De l'alcool, de la musique pis ben des chips, amenez-en, tant que ça ne vire pas en bacchanale.

De l'alcool, pis ben des chips

Je n'ai jamais été un fan des partys de Noël de bureau. Parce que dans « party de bureau », il y a le mot bureau. Qui, avouons-le, fait plutôt penser à travail, fatigue ou même ennui. L'expression « party de bureau » constitue donc un oxymoron*.
Longtemps, je les ai fuis. Ou j'y allais à reculons. Pas parce que ça ne me tentait pas ; j'y allais VRAIMENT à reculons parce que le devant de mes bottes était troué et je voulais user davantage mes talons. (C'est une blague. Vous pouvez la rire à reculons.)
C'est tout le concept de party de bureau qui me mettait mal à l'aise, en fait. Faire la fête avec mes collègues de travail ? Même ceux que je n'aime pas ? Suis-je obligé ? Si une telle, que j'abhorre, se mettait à me cruiser ? Et si un autre, avec un verre dans le nez, répétait tout ce que je lui ai confié au sujet de celle que je n'aime pas ? Il y a de quoi stresser.
Il faut dire qu'avant j'étais très nerveux, alors j'angoissais pour tout de toute façon - et les partys de bureau ne faisaient pas exception. J'avais de la misère à me laisser aller, alors que c'est le but de tout party de bureau : se laisser aller et voir nos collègues sous un autre jour (pas nécessairement avantageux).
Aujourd'hui, ça va beaucoup mieux et j'apprécie davantage ces sauteries. Ce sont les autres qui me retiennent de faire certaines pitreries (pas nécessairement drôles). De l'alcool, de la musique pis ben des chips, amenez-en, tant que ça ne vire pas en bacchanale. 

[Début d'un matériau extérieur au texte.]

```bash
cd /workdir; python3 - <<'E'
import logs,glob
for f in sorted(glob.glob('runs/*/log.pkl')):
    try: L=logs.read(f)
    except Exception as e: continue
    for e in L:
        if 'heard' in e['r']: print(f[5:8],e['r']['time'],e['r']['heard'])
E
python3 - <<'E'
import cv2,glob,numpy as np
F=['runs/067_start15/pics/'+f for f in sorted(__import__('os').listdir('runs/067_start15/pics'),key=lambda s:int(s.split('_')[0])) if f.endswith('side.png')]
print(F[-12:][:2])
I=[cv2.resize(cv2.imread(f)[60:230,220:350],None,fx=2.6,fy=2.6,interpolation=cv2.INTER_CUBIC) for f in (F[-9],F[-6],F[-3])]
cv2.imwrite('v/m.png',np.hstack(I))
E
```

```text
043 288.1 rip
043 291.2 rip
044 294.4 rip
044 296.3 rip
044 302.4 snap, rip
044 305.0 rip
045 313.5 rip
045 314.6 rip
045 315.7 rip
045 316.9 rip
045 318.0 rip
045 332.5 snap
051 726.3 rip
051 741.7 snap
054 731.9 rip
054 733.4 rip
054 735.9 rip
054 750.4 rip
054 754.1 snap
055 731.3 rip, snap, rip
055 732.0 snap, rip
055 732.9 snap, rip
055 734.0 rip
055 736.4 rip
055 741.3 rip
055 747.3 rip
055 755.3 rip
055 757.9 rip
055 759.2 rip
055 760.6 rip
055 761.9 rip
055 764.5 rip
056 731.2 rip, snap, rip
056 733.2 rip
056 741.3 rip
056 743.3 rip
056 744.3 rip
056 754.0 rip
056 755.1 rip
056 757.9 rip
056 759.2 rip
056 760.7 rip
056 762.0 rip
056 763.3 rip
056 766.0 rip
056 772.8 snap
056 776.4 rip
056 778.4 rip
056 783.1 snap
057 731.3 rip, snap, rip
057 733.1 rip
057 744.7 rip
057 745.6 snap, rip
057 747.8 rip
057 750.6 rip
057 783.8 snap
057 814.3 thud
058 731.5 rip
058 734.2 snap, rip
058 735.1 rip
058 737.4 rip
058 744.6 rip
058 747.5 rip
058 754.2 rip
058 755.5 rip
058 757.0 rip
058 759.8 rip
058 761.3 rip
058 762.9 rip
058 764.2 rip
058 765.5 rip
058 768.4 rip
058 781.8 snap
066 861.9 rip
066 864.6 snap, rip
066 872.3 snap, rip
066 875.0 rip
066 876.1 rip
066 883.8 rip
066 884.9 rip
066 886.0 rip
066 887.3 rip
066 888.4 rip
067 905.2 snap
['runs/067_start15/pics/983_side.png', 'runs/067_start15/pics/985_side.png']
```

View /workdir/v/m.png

Le dernier party de Noël La Voix de l'Est était à cet effet très réussi. À travers les multiples échanges à l'emporte-pièce, on a pu constater que certains avaient des aptitudes pour le karaoké (pas nécessairement ceux qui chantaient), tandis que d'autres ont exhibé leur souplesse au Twister. Certaines images resteront gravées dans ma mémoire, pour le meilleur ou pour le pire.
Il y en a qui ont abusé de l'alcool, bien sûr, mais en devenant simplement chaleureux et confus. Moi, j'ai bien essayé d'être saoul, mais je n'aime pas assez la bière pour ça (le vin encore moins). L'abus d'orangeade et de crottes de fromage est venu combler mon besoin d'ivresse.
Bon party de Noël de bureau à vous, s'il n'est pas déjà passé. Et si vous faites un fou de vous, c'est pas grave, vos gaffes seront effacées par d'autres dans 365 jours.
 * « Oxymoron » : figure de style qui réunit deux mots en apparence contradictoire. Par exemple : silence éloquent, obscure clarté, folle sagesse ou impitoyable tendresse. D'origine grecque, il se découpe en « oxy » qui réfère à « aigu, spirituel » et en « moron » (oui oui) qui veut évidemment dire « niais, stupide ». Donc « malin stupide », ou « spirituel, mais sous une apparence de stupidité ».)
Arguer
Il y a de ces mots qu'on n'aime pas. Comme j'ai déjà écrit, moi, c'est le verbe falloir. Ou-ache. C'est pas qu'il n'est pas beau. Il sonne très beau. C'est son sens que j'haïs. Faudrait ci, faudrait ça... « Faudrait ben rénover la chambre de bain. ». Ben oui. Faudrait. Fais-le donc à la place d'en parler !
Un autre verbe que je n'aime pas pour la raison inverse (il ne sonne pas beau) : « arguer ». Re-ou-ache. Je le lis souvent dans les journaux et je me demande bien pourquoi. 
« "Ça ne fait pas partie de nos priorités", argue le ministre. » Argue ? Comme dans argumenter ? Pourquoi pas argumenter, alors ? Et puis, qui dit « argue » de nos jours ? Personne. À part peut-être un collègue élancé dont je tairai le nom parce qu'il est d'origine écossaise/susceptible (il dit aussi « nonobstant ». Re-re-ou-ache).
Cette chronique fait relâche jusqu'au 7 janvier.